Self Administered Gerocognitive Examination (SAGE) score changes over time in worried well, Mild Cognitive Impairment (MCI), dementia converter, and Alzheimer patients

decline is a hallmark of Alzheimer’s disease (AD), describing both risks and benefits in terms of changes in function is a logical choice for such an exercise and requires understanding the temporal relationship of changes in cognition and function. The objective of this study was to co-vary the individual items with Disability Assessment in Dementia (DAD) with measures of cognition and time to identify the temporal order associated with disease progression. Methods: 337 subjects (196 AD, 70 mild cognitive impairment, 71 cognitively healthy volunteers) were enrolled at 40 study sites across the US and Europe during 2006 and 2007 for an 18-month non-interventional study (ELN-AIP-901), sponsored by Elan Pharmaceuticals and Wyeth Research.
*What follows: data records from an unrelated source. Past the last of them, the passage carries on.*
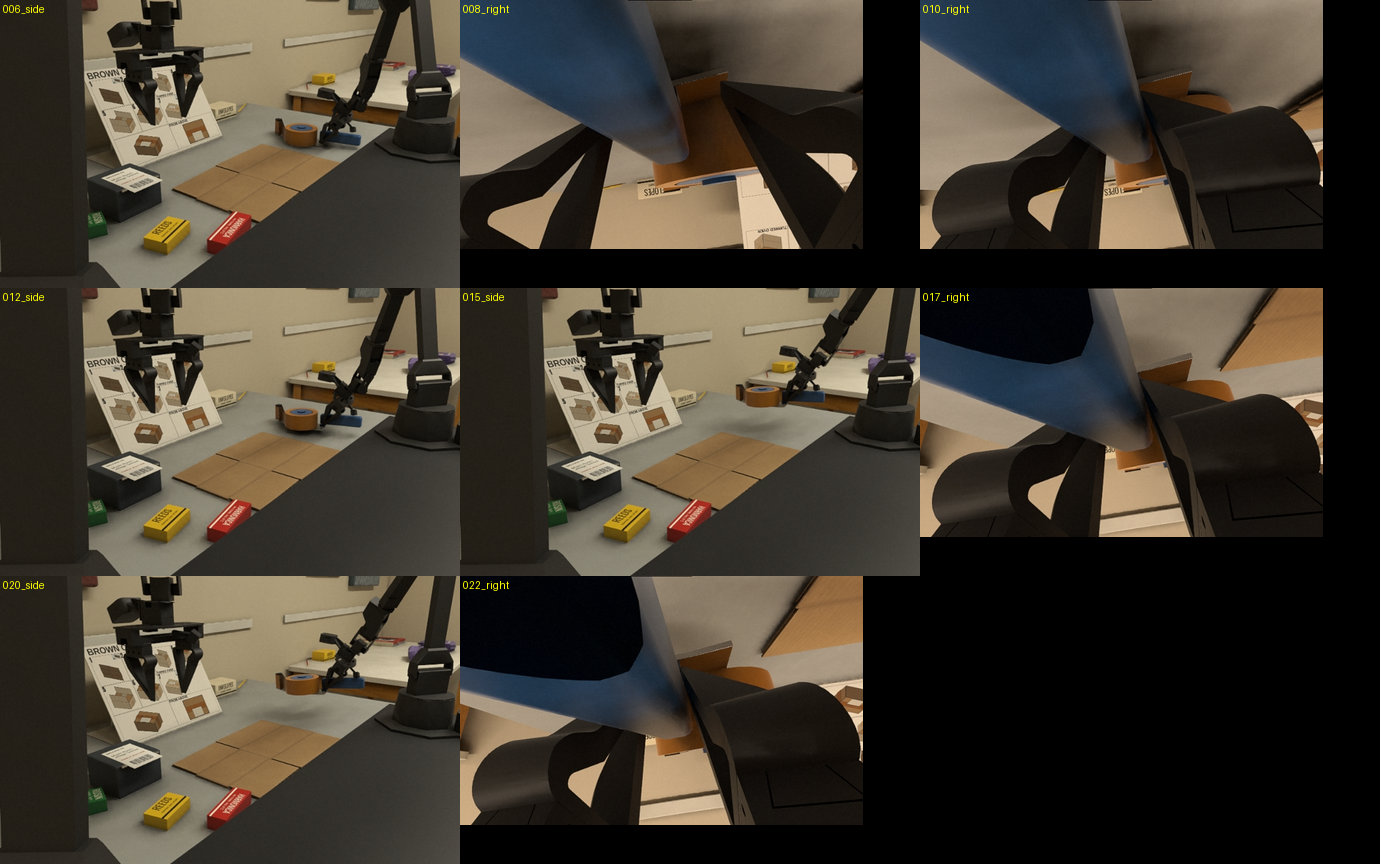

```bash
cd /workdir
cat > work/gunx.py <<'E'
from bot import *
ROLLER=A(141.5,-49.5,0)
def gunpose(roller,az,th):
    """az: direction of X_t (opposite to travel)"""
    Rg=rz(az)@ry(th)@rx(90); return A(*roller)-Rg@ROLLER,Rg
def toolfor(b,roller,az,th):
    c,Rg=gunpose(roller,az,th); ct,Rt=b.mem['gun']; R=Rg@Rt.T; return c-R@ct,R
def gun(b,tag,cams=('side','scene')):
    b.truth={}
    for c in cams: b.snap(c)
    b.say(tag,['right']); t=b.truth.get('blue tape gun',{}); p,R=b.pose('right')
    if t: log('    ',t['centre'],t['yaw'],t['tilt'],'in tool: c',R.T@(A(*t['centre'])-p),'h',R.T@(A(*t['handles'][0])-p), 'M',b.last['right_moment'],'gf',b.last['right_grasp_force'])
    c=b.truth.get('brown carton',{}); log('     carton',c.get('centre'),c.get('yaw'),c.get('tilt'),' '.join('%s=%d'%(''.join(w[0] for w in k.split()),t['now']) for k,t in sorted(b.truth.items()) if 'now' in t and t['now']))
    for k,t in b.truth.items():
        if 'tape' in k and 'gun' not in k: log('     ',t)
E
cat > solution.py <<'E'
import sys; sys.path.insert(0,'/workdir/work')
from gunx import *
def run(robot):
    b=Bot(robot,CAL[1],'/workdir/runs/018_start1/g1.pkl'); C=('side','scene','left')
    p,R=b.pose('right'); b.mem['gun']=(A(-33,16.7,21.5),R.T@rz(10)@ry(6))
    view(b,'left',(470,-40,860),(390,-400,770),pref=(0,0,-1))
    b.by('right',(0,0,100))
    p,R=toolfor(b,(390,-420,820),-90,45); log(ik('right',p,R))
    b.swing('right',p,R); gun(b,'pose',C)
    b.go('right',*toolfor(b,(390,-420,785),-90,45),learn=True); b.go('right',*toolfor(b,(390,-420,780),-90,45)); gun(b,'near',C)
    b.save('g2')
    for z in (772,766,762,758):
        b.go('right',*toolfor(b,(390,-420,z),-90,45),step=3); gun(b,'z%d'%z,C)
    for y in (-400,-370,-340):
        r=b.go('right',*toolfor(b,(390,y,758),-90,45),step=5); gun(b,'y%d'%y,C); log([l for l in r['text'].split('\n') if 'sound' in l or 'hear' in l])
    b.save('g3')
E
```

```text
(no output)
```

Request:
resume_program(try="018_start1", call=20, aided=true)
Recruitment criteria were similar to those used in the ADNI study. DAD was performed at baseline and at 6-months intervals. DAD item scale scores were co-varied with Mini-Mental State Examination (MMSE) score using survival analysis. Results: Using median MMSE survival, patients were unable to perform activities for all items of the sub-domains for finance, medication, and outings at higher scores than for items in other sub-domains. The specific activities ‘‘organize finance’’ and ‘‘adequately organize correspondence’’ exhibited the shortest MMSE survival, ie, ‘‘lost’’ earlier in the course of the disease. The inability to perform items in the sub-domains of personal hygiene, dressing, eating, and continence occurred at lowest MMSE survivals, ie, ‘‘lost’’ at the later stages of AD progression. Seven items ‘‘lost’’ late in the course of the disease, lowest median MMSE survival, were from 3 of the 10 sub-domains, specifically dressing (4 items), eating (2 items), and continence (1 item). Conclusions: Inability to perform instrumental functional activities occurred earlier in the course of the disease, as measured by MMSE score, than basic functional activities. DAD items exhibit a hierarchical loss progression associated with cognitive decline, by MMSE. These findings support the use of DAD items that correlate with AD progression as a method for characterizing benefit and risk.